Mr. Byers: The hon. Gentleman did extremely well to deliver that question without breaking into a smile. His views on the Post Office are well known. He wants to go down the route of privatisation. We know that the post office network receives financial support from the Post Office. That is the reality: if Opposition Members think otherwise, they are fundamentally wrong and do not understand how the system works. He is on record as saying that he wants to break up the Post Office and then privatise it. That view is shared by the hon. Member for Gainsborough, who has always argued for that option, as have many other Conservative Members.
We have to ensure that, where appropriate, the post office network has proper support. Our proposals in the Postal Services Bill will give the Post Office greater commercial freedom.
Mr. Leigh: Will the right hon. Gentleman give way?
Mr. Byers: I will let the hon. Gentleman into the debate in a moment. I know his views, which he has stated clearly. He is a man of principle on these matters and it
will be useful for the House to hear his views. They may be quite helpful to me, too, so I shall be more than happy to give way in a moment.The Postal Services Bill gives the Post Office greater commercial freedom. The real question is whether the Post Office will want to support the social role that the post office network can play. That is a real issue, and the Government intend to address it. In a moment, I shall inform the House about how we might do that, but I am sure that hon. Members will want to hear from the hon. Member for Gainsborough first.

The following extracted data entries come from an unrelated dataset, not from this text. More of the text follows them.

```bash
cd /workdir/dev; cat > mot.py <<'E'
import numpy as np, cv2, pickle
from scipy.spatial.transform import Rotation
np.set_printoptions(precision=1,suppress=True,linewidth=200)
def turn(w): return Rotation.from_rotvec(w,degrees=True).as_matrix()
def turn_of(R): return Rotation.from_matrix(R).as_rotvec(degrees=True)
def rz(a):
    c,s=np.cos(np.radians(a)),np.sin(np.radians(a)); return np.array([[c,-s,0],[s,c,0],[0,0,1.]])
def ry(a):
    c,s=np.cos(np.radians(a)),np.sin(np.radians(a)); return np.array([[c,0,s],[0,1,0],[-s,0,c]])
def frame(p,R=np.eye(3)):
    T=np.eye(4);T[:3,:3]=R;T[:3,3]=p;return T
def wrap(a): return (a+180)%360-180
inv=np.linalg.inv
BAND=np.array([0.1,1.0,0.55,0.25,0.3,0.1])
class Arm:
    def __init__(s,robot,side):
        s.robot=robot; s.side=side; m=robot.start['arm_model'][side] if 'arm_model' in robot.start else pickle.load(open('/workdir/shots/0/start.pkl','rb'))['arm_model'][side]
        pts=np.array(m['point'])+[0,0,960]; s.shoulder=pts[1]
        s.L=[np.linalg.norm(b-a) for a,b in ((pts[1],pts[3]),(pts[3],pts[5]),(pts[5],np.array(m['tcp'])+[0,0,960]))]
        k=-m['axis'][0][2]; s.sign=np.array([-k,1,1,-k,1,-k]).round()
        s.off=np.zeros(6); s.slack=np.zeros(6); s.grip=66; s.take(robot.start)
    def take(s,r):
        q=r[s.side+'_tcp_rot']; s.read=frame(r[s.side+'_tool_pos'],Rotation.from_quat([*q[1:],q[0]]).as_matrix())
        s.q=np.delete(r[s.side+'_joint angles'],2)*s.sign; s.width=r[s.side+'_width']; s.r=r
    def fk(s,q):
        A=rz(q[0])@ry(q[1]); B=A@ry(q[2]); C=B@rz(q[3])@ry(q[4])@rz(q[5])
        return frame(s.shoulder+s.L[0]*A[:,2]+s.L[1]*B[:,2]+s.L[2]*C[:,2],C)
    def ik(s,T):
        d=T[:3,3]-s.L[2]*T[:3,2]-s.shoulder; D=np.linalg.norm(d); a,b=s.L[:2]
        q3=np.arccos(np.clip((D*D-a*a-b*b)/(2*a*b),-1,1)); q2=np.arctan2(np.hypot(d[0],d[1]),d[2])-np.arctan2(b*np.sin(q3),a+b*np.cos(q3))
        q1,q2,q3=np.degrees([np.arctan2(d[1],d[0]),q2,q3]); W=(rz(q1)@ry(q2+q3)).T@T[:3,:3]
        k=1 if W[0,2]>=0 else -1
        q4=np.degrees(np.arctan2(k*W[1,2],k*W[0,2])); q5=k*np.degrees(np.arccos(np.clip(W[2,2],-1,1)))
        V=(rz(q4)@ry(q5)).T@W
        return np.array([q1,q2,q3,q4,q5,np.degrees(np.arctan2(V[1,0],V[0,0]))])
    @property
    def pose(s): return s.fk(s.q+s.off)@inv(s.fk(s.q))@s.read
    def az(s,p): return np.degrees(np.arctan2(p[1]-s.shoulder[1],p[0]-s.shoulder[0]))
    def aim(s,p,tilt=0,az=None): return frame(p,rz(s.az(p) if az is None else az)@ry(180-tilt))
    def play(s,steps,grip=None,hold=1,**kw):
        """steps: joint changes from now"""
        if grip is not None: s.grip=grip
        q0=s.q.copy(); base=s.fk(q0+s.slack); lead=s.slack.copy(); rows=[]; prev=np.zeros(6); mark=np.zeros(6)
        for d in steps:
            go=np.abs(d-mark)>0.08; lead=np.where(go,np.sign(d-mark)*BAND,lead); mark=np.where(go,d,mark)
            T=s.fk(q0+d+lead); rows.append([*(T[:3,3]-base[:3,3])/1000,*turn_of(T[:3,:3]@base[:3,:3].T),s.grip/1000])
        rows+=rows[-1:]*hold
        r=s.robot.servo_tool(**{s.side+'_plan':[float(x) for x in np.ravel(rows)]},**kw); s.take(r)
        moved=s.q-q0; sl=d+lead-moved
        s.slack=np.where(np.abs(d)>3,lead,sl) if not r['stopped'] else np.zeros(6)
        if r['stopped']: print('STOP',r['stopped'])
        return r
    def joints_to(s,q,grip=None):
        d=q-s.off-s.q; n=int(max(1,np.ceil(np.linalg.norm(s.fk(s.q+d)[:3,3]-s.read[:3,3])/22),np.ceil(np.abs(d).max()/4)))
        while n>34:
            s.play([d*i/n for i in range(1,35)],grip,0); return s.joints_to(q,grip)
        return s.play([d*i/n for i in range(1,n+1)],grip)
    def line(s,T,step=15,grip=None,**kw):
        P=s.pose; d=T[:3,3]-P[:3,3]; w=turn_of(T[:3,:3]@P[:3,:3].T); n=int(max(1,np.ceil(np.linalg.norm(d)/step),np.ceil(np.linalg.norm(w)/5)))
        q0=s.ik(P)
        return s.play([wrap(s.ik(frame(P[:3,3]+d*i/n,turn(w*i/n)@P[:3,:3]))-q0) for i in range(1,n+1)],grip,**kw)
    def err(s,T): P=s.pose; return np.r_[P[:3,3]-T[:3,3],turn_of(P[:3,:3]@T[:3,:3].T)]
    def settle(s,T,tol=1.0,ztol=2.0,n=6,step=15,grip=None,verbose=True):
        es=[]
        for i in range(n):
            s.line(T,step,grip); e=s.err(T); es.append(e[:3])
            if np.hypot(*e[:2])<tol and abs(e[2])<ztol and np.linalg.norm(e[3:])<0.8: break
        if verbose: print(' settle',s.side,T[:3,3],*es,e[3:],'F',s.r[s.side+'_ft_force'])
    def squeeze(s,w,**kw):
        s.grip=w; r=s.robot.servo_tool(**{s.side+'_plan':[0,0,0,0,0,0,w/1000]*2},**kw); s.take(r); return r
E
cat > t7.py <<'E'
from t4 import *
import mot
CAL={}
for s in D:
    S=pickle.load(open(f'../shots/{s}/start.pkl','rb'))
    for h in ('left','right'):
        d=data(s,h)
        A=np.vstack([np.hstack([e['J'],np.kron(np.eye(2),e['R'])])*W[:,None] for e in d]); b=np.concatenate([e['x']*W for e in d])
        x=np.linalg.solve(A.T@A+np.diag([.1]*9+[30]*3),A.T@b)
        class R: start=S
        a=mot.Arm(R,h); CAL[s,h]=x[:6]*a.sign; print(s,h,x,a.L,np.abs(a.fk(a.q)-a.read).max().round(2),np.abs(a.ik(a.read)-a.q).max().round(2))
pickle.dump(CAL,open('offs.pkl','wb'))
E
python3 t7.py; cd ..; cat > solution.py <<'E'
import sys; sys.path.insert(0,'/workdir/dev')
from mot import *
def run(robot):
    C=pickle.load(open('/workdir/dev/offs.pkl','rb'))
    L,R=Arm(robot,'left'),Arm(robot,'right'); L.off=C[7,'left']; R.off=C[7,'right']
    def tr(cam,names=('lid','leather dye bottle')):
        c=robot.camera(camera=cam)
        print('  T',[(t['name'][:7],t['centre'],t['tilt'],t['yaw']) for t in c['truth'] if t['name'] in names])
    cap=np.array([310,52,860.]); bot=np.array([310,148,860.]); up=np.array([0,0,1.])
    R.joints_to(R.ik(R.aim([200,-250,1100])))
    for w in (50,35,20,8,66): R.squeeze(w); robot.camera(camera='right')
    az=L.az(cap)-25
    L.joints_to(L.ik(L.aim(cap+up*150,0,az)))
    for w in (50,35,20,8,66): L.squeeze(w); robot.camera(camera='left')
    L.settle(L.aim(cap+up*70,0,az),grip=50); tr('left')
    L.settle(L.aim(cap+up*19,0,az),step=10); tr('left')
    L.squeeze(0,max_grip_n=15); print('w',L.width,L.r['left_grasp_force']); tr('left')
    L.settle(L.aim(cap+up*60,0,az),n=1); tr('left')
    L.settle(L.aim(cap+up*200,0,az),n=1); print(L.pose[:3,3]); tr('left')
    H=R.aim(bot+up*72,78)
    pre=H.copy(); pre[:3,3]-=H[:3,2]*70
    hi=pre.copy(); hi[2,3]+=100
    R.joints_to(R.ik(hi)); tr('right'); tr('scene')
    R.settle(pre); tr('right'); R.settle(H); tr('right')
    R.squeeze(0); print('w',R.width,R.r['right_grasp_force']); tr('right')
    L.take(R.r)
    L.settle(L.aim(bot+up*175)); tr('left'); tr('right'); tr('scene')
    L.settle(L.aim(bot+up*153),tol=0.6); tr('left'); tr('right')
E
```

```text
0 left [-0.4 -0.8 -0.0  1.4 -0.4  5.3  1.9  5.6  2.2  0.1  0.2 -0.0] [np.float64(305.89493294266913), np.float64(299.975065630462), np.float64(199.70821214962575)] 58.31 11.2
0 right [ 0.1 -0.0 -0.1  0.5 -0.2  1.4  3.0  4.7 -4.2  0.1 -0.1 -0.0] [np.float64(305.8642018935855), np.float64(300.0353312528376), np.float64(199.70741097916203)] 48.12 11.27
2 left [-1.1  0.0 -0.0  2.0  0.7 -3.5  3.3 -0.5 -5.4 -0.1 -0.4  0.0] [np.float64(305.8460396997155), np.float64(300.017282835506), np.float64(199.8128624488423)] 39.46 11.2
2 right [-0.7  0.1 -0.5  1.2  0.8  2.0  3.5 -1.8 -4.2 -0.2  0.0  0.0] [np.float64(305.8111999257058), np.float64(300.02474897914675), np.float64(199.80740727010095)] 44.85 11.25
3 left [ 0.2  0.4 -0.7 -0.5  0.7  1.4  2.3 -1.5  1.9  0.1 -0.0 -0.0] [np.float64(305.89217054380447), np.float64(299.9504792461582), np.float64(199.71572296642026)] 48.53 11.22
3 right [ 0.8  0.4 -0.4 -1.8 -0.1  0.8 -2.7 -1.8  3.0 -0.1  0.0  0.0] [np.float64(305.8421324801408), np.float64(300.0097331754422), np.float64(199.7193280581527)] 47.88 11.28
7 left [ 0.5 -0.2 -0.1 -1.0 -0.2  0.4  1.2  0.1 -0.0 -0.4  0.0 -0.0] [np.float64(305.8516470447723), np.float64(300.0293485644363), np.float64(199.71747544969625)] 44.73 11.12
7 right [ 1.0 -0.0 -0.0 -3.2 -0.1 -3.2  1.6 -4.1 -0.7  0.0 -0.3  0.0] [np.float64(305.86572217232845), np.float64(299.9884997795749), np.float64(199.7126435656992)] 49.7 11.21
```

Mr. Leigh: I am grateful to the Secretary of State for giving way, but he must be fair about this. When I worked at the Department of Trade and Industry with my right hon. Friend the Member for Henley (Mr. Heseltine), the proposal was to privatise the Royal Mail. We recognised that sub-postmasters had always been private operators. There was never a proposal to privatise Post Office Counters. We always recognised that we had to maintain a national network of sub-post offices.
The Secretary of State must stop repeating that the Conservative party wants to privatise the whole set-up and that everything will go to wrack and ruin. That has never been our proposal.
Mr. Byers: The hon. Gentleman probably makes my point for me. He wanted to take Royal Mail and parcel delivery away from the Post Office. That would have broken the link with the post office network and put nothing in its place. That would have had a detrimental effect on the post office network, and it is one of the reasons why the network was so worried about the Conservative proposals. The then Prime Minister would not go down that route because he was worried about its political implications.
Mr. Martin Salter (Reading, West): On my constituency office wall, I have a letter from the right hon. Member for Henley (Mr. Heseltine), the former Deputy Prime Minister. He was replying to a member of the National Federation of Sub-Postmasters, which vigorously opposed Conservative plans to privatise Royal Mail. In the letter, the right hon. Gentleman stated quite simply that he believed that the post office network should be privatised.